I was umming and ahhing for days about whether to write this post, but I have always been a firm believer that getting your thoughts straight will help you in the long run, and make you realise how far you have come. And if anyone has ever been through something similar, then I want them to know you are doing incredibly well, even if you don’t see it.
Yesterday marked the year anniversary that we sadly lost one of my best friends. It was the hardest day I have ever had to face, made even harder by the fact it was totally unexpected. This time last year felt not only as though a huge part of me was missing, but also that the wound of losing someone so close to you, would never heal.
To me, the wound is still very much there: In time, I have managed to stitch parts of it back together, helped massively by the support net I have around me; but from time to time the stitches break open, and I am left to relive the whole situation again.
It was and still is totally surreal that she isn’t here: We were talking 10 minutes before, had seen each other two days before and were discussing plans for the summer. And within 24 hours, our lives had changed forever.
Because I never thought something like this would ever happen, I had no idea how to react. In many ways, I am still in denial that that fateful night ever happened and in my head I sometimes think I made the whole thing up; that everything will be perfect again when I wake up or that it was all a mistake.
I always said from the start that I hoped I would feel happy again, but it will always be a different kind of happy: A kind of happiness that is laced with feelings that one of the people you thought you would share your wedding day with, introduce to your children and have by your side throughout anything, will not be around.
In the last year so much has changed. I have made incredible friends, memories I will cherish forever, and come much further than I ever thought possible; but with this happiness comes overwhelming guilt. A remorse that one particular person won’t be here to celebrate life’s crazy rollercoaster of emotions with me. Someone that you thought was in it for the long run with you.
Something that has come out of this whole situation is my changed outlook on life. Although my anxiety and depression have been at a lifelong high, I have managed to reduce my fears in other areas, and live a whole lot kinder and compassionately. I still have a long way to go but my path is going in the right direction.

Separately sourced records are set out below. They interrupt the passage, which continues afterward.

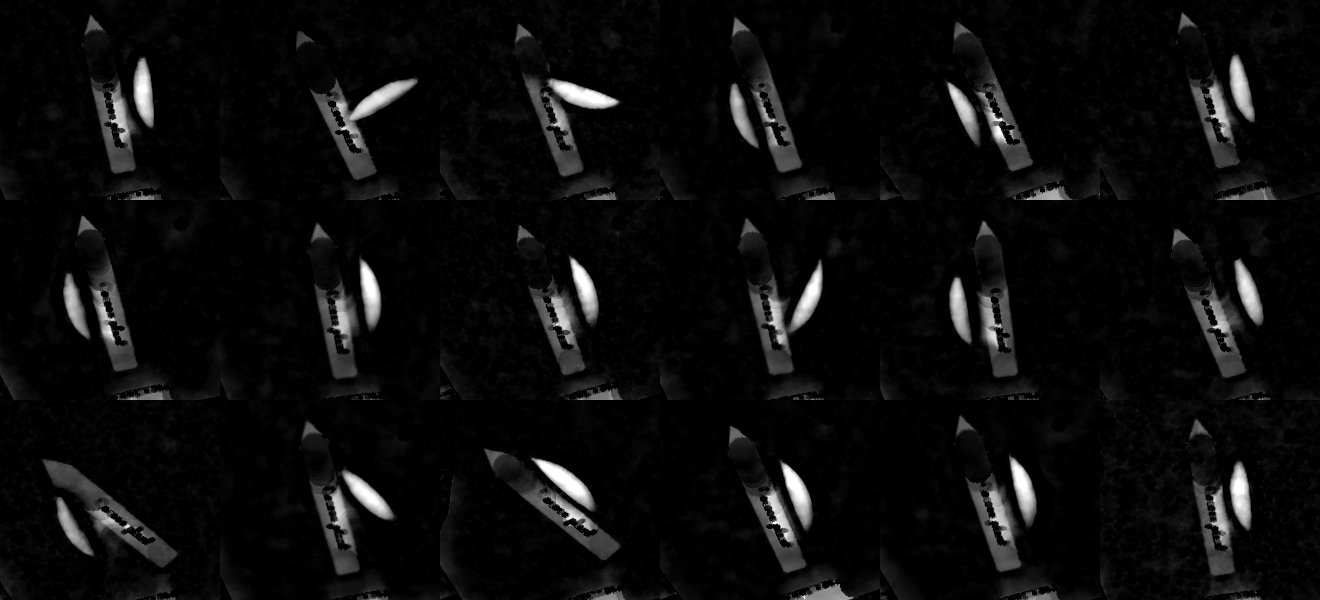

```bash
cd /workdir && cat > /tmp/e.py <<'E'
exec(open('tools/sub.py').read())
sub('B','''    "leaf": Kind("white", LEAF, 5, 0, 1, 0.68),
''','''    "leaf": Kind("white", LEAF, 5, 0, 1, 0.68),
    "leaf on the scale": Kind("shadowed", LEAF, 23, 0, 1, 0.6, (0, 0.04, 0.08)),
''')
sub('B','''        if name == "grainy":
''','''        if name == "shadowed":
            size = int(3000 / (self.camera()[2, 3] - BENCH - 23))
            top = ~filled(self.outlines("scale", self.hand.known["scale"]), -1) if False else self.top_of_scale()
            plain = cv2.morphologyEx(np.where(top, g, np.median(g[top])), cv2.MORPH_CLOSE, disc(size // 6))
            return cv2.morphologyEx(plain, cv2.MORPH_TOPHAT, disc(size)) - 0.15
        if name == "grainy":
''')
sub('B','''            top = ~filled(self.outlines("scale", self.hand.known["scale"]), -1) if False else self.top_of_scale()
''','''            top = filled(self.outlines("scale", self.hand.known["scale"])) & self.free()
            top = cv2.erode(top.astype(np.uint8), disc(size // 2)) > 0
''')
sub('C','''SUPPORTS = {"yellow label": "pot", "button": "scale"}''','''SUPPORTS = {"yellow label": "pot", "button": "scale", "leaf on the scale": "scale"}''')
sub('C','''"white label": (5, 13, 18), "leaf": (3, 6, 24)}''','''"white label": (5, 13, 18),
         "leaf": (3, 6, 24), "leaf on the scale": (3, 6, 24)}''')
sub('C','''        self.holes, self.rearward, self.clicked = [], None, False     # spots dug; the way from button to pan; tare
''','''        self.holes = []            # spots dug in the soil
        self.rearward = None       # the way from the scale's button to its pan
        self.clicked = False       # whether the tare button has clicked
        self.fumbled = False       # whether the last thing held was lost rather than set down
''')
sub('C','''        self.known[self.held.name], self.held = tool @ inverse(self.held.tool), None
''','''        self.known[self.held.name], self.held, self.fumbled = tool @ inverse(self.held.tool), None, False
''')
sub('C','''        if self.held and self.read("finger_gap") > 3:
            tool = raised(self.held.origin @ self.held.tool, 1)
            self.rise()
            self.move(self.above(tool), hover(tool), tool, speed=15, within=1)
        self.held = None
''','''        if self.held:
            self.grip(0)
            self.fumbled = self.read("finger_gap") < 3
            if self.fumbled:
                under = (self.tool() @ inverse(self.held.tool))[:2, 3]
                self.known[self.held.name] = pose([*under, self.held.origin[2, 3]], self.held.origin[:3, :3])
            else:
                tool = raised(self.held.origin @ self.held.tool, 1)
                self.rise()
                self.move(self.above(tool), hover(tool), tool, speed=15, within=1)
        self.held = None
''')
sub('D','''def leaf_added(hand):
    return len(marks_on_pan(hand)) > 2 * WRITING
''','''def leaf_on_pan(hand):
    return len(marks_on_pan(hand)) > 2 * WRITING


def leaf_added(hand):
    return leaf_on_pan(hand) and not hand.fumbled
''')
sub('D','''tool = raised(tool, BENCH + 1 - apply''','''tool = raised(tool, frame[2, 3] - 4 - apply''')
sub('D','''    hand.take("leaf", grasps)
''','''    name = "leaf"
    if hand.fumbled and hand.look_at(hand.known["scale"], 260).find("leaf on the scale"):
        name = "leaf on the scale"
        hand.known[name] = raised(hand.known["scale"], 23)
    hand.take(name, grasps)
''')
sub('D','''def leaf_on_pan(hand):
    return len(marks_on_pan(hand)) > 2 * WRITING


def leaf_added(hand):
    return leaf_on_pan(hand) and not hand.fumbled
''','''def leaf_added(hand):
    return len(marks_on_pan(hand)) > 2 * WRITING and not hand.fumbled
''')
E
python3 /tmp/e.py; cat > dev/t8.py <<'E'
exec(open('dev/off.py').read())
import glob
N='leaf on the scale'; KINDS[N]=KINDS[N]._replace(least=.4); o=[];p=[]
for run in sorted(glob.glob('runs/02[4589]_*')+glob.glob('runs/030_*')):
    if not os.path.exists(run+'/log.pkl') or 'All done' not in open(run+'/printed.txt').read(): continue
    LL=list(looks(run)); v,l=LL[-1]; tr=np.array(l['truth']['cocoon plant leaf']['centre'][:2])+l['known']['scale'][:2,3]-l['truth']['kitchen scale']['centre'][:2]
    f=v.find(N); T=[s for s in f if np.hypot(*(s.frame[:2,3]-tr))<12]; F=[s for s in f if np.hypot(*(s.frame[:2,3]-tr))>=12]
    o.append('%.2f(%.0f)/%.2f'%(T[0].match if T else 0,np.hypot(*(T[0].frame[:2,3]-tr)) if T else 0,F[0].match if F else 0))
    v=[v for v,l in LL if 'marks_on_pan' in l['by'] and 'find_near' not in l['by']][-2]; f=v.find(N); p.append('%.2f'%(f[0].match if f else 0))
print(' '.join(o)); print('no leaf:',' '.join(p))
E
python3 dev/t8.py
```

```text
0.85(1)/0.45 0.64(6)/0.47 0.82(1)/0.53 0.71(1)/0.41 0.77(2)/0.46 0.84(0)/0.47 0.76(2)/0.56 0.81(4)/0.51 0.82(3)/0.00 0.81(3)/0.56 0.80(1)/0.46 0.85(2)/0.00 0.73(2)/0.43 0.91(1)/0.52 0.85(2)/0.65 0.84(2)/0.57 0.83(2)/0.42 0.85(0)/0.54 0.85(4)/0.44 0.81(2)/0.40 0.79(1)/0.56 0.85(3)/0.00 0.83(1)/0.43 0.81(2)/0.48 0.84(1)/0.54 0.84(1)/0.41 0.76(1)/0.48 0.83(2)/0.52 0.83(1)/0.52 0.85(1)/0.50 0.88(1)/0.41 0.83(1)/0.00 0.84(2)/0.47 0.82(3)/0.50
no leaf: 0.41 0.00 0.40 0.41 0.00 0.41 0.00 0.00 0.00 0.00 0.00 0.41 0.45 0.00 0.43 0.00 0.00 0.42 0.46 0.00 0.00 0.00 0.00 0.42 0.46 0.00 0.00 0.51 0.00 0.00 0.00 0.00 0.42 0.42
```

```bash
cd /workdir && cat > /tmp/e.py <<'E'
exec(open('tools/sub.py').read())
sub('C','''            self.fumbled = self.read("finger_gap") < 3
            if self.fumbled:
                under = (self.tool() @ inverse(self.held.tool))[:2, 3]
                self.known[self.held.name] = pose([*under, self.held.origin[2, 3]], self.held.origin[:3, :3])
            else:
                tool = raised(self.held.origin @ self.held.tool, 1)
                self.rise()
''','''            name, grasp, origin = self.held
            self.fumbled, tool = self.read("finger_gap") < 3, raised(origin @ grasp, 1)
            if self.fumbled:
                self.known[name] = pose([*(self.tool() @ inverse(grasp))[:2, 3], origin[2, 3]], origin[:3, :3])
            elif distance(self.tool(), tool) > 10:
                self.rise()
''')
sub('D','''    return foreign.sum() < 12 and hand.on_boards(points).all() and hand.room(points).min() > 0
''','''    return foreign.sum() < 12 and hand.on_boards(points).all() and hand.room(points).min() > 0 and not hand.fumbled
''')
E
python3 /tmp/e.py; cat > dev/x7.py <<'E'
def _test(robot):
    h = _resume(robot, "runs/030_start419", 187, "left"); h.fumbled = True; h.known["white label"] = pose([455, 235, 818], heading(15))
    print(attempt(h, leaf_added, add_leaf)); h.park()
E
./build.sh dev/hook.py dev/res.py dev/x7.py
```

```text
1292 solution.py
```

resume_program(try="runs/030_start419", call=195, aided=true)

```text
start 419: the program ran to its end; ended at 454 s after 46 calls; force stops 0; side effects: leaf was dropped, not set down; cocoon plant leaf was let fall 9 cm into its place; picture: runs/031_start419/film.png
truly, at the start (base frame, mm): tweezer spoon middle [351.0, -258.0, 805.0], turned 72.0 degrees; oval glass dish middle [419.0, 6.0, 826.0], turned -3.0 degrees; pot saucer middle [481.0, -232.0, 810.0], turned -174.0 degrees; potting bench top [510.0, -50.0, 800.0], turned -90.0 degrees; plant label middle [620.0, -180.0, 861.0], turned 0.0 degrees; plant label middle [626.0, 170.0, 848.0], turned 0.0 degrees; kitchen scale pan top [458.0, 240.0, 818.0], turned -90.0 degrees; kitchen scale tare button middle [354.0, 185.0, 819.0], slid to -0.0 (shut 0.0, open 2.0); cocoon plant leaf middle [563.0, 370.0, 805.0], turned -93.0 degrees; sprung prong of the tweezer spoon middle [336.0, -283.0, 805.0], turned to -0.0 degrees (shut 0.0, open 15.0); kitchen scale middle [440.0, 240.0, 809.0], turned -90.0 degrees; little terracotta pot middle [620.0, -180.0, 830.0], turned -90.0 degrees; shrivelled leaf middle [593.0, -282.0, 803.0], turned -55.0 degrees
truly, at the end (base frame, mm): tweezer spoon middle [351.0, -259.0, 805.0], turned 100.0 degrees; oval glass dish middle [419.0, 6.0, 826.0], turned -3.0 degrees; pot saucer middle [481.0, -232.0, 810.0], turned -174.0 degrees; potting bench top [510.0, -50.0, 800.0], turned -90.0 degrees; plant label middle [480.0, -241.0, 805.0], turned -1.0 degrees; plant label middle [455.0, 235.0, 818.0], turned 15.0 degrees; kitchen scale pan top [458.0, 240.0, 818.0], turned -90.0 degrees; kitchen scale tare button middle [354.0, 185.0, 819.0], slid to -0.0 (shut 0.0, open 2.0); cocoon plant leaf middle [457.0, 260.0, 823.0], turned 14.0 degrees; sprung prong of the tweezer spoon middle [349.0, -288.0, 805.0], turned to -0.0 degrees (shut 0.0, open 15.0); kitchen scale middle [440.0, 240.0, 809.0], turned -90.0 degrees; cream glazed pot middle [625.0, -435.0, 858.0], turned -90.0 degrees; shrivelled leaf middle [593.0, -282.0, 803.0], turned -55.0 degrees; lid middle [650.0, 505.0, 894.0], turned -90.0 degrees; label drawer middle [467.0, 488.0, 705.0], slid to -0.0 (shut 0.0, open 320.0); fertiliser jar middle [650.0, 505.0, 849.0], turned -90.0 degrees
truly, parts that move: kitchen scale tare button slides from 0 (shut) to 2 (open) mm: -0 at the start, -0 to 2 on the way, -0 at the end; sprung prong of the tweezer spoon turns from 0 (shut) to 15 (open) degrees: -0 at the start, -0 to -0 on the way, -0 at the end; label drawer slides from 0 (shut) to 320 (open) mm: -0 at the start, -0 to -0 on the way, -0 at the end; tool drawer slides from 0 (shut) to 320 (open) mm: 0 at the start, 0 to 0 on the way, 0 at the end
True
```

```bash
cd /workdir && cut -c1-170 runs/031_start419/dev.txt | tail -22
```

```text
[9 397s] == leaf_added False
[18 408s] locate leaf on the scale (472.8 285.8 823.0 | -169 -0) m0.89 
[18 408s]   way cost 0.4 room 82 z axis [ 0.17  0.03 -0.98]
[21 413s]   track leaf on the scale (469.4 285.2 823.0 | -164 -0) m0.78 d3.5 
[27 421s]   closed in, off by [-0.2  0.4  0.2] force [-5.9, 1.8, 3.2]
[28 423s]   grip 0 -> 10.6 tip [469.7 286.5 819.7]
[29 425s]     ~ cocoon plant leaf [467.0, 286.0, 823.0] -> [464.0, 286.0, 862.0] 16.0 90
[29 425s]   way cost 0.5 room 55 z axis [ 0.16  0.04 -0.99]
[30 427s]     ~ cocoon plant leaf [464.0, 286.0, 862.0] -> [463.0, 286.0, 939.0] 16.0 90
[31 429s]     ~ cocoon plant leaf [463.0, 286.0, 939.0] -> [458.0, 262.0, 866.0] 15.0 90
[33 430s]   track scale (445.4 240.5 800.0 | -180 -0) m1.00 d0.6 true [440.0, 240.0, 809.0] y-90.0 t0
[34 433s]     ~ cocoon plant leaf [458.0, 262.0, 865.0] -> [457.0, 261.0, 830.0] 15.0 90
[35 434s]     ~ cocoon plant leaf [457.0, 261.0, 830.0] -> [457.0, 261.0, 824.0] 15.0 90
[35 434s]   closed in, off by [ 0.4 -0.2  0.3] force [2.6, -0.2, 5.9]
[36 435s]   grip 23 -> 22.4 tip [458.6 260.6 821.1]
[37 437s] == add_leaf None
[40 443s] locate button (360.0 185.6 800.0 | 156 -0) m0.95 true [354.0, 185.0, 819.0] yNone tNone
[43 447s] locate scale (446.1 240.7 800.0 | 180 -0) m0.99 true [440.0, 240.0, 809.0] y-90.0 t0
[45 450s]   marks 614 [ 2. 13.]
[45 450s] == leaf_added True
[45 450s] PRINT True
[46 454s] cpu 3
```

Unfortunately, we never know when our time will be up: Tell the people you love how much they mean to you; don’t argue with your boyfriend over something that means nothing in the long run; leave a job if it is making you unhappy – life is too short not to grab each day as it comes and learn to appreciate all of the little things that you might ordinarily take for granted.
My best friend lived just like this. Nothing phased her – she was fearless, a breath of fresh air, always putting others before herself and never letting life get on top of her.
She is one of a kind.
A true shining star.
No life on earth would have been perfect enough.